Zenith’s hallmark remains operational discipline—a consistency that lowers organisational noise and strengthens execution. This stability is an asset, but the next competitive leap may come from accelerating leadership pipelines. Publishing transparent sponsorship pathways, measuring manager coaching quality, and setting internal-fill targets for first-line leadership roles could deepen succession while preserving performance standards.

GTBank, by contrast, continues to leverage brand strength and learning velocity as its defining talent levers.

GTBank — Brand Strength and Learning Velocity

The bank’s employer brand is synonymous with high learning velocity, underpinned by structured appraisals, clear promotion timelines, and a meritocratic ethos. Opportunities exist to make internal mobility more transparent by publishing median promotion timelines, internal-fill rates, and role-switch success stories. Such visibility could convert an already strong learning environment into deeper loyalty, particularly among Gen Z employees.

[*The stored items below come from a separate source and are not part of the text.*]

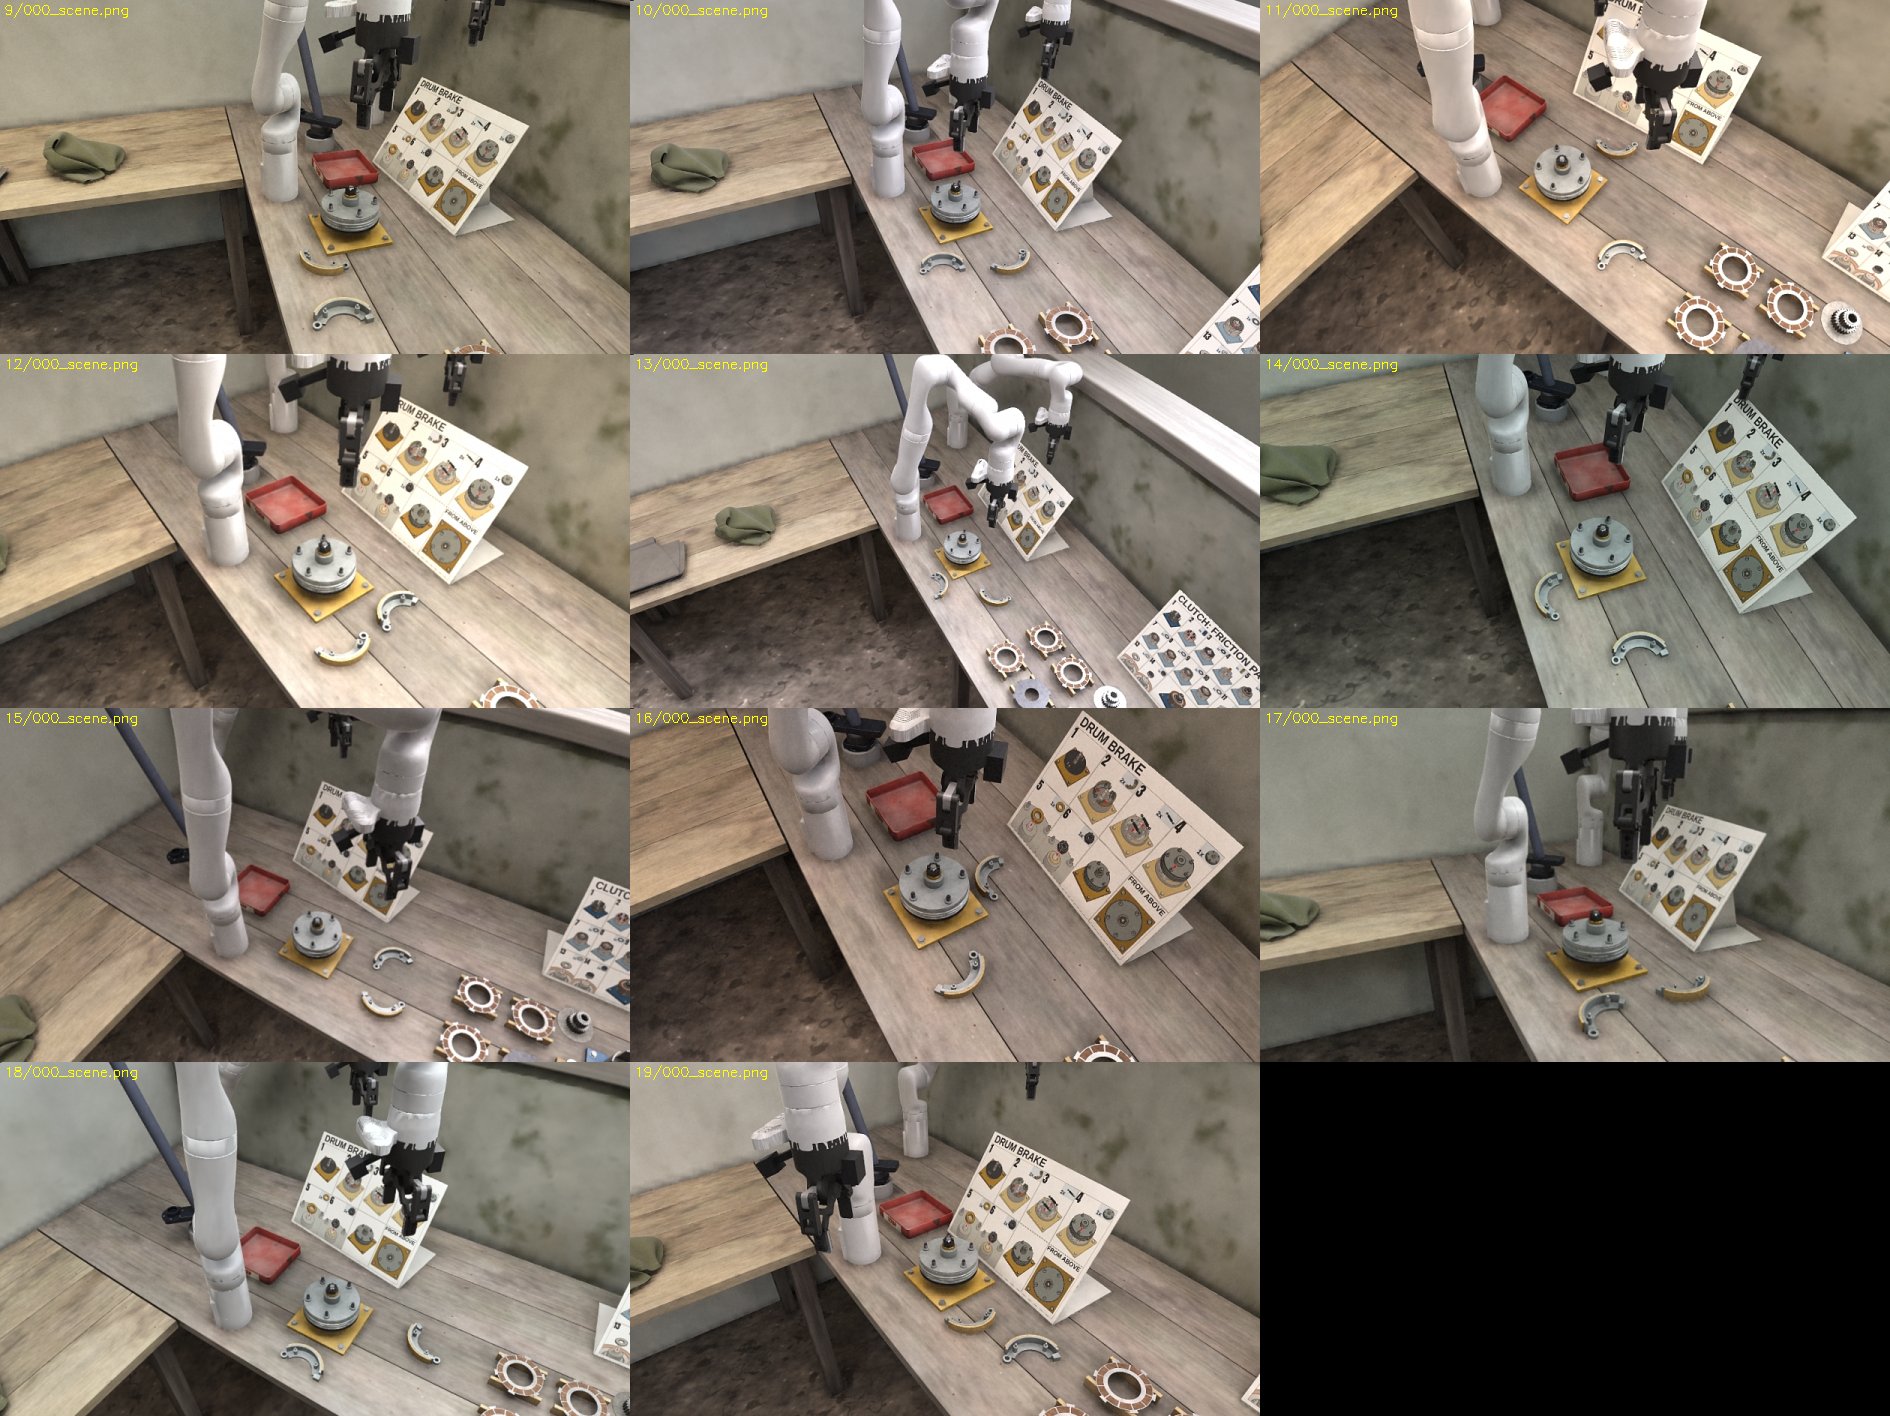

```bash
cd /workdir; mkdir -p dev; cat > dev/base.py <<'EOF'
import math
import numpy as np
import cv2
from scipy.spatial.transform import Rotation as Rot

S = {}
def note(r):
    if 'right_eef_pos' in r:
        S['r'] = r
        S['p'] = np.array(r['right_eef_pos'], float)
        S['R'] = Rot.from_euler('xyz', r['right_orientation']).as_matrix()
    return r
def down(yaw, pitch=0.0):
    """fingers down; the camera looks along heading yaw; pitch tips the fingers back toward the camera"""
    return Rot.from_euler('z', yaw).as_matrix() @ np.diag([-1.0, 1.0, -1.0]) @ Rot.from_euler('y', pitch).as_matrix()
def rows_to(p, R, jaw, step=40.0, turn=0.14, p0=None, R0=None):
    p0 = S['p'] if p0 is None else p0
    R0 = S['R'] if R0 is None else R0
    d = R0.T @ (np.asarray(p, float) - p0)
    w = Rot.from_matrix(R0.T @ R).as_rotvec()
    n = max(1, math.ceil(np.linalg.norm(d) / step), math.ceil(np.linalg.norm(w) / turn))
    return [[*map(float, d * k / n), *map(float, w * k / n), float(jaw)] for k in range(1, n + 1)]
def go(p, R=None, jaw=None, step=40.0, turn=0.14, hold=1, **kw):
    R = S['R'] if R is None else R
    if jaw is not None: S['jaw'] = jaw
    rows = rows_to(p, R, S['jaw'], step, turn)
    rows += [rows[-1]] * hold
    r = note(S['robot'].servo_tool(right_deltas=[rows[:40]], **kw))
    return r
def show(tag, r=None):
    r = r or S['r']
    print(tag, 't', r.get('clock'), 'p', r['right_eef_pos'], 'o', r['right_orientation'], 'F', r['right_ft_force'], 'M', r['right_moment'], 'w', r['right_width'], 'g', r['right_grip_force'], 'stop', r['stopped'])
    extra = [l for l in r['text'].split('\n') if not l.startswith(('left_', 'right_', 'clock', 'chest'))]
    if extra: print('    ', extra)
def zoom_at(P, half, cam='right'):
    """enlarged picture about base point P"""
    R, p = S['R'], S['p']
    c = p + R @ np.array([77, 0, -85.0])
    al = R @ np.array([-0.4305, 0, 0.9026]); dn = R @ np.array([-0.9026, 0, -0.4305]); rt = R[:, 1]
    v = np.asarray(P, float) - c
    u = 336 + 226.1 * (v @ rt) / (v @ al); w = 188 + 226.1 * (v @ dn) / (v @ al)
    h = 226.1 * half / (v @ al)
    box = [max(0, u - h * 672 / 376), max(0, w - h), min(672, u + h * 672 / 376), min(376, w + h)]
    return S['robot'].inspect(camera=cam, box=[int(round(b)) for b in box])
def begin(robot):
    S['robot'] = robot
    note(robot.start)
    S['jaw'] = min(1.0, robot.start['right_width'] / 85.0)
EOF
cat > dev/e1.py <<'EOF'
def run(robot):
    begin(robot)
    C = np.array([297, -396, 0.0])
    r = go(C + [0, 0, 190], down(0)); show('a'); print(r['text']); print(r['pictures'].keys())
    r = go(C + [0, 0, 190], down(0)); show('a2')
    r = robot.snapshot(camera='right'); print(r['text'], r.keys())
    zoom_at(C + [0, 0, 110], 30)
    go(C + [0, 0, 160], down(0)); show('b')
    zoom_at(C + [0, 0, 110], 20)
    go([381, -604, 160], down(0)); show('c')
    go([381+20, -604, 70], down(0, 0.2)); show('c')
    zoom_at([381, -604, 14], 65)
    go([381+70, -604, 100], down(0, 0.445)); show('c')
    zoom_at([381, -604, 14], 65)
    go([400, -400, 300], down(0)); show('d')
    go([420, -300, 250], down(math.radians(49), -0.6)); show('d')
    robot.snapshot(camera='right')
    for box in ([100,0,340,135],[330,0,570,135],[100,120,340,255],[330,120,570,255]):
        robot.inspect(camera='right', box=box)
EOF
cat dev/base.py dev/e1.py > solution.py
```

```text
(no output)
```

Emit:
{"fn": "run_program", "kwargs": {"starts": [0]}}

First Bank’s differentiator is its heritage—an intangible that confers trust and stability.

First Bank — Heritage, Trust, and Modernisation in Practice

With over a century of operations, First Bank enjoys institutional trust that many competitors must build. Recent HR investments include wellness programmes, compliance training, and greater line-manager autonomy in talent decisions. To sustain momentum, the bank could refresh role architectures, promotion gates, and skills taxonomies, giving employees a clear and transparent growth roadmap across its vast branch network.

Comparative Employee Sentiment Snapshot (Glassdoor & Indeed)

To complement qualitative insights, we analysed aggregated Glassdoor and Indeed ratings as of July 2025, mapping them against five core HR dimensions. These scores reflect publicly available employee feedback and offer a comparative lens for strategic benchmarking.

Bank Glassdoor Overall Indeed Overall Career Development Compensation & Benefits Work–Life Balance Management & Culture Notable Strengths / Opportunities
Access Bank 4.0 4.1 High Competitive Moderate Strong Integration success, outsourced staff inclusion | Improve workload planning
UBA 3.8 4.0 High Good Moderate Strong Cross-border mobility, leadership tracks | Codify progression pathways
Zenith Bank 3.7 3.9 Good Competitive Moderate Structured Operational discipline | Build transparent leadership pipelines
GTBank 3.6 3.8 High Good Moderate High-energy culture Fast learning | Publish mobility and promotion metrics
First Bank 3.8 4.0 Good Good Moderate Trust-based Institutional trust | Clarify skills-to-roles framework

 

In today’s competitive market, talent is the ultimate differentiator. These insights offer leaders both the lived experience of employees and the strategic architecture shaping it. As Nigerian banks navigate an increasingly talent-driven marketplace, their human capital strategies will determine who leads and who follows. The next edition of Workplace Whispers will continue this comparative lens across other high-impact sectors.

Dr Olufemi Ogunlowo is the Publisher of Anchor News and the CEO of Strategic Outsourcing Limited, a leading provider of personnel and business process outsourcing services in Nigeria.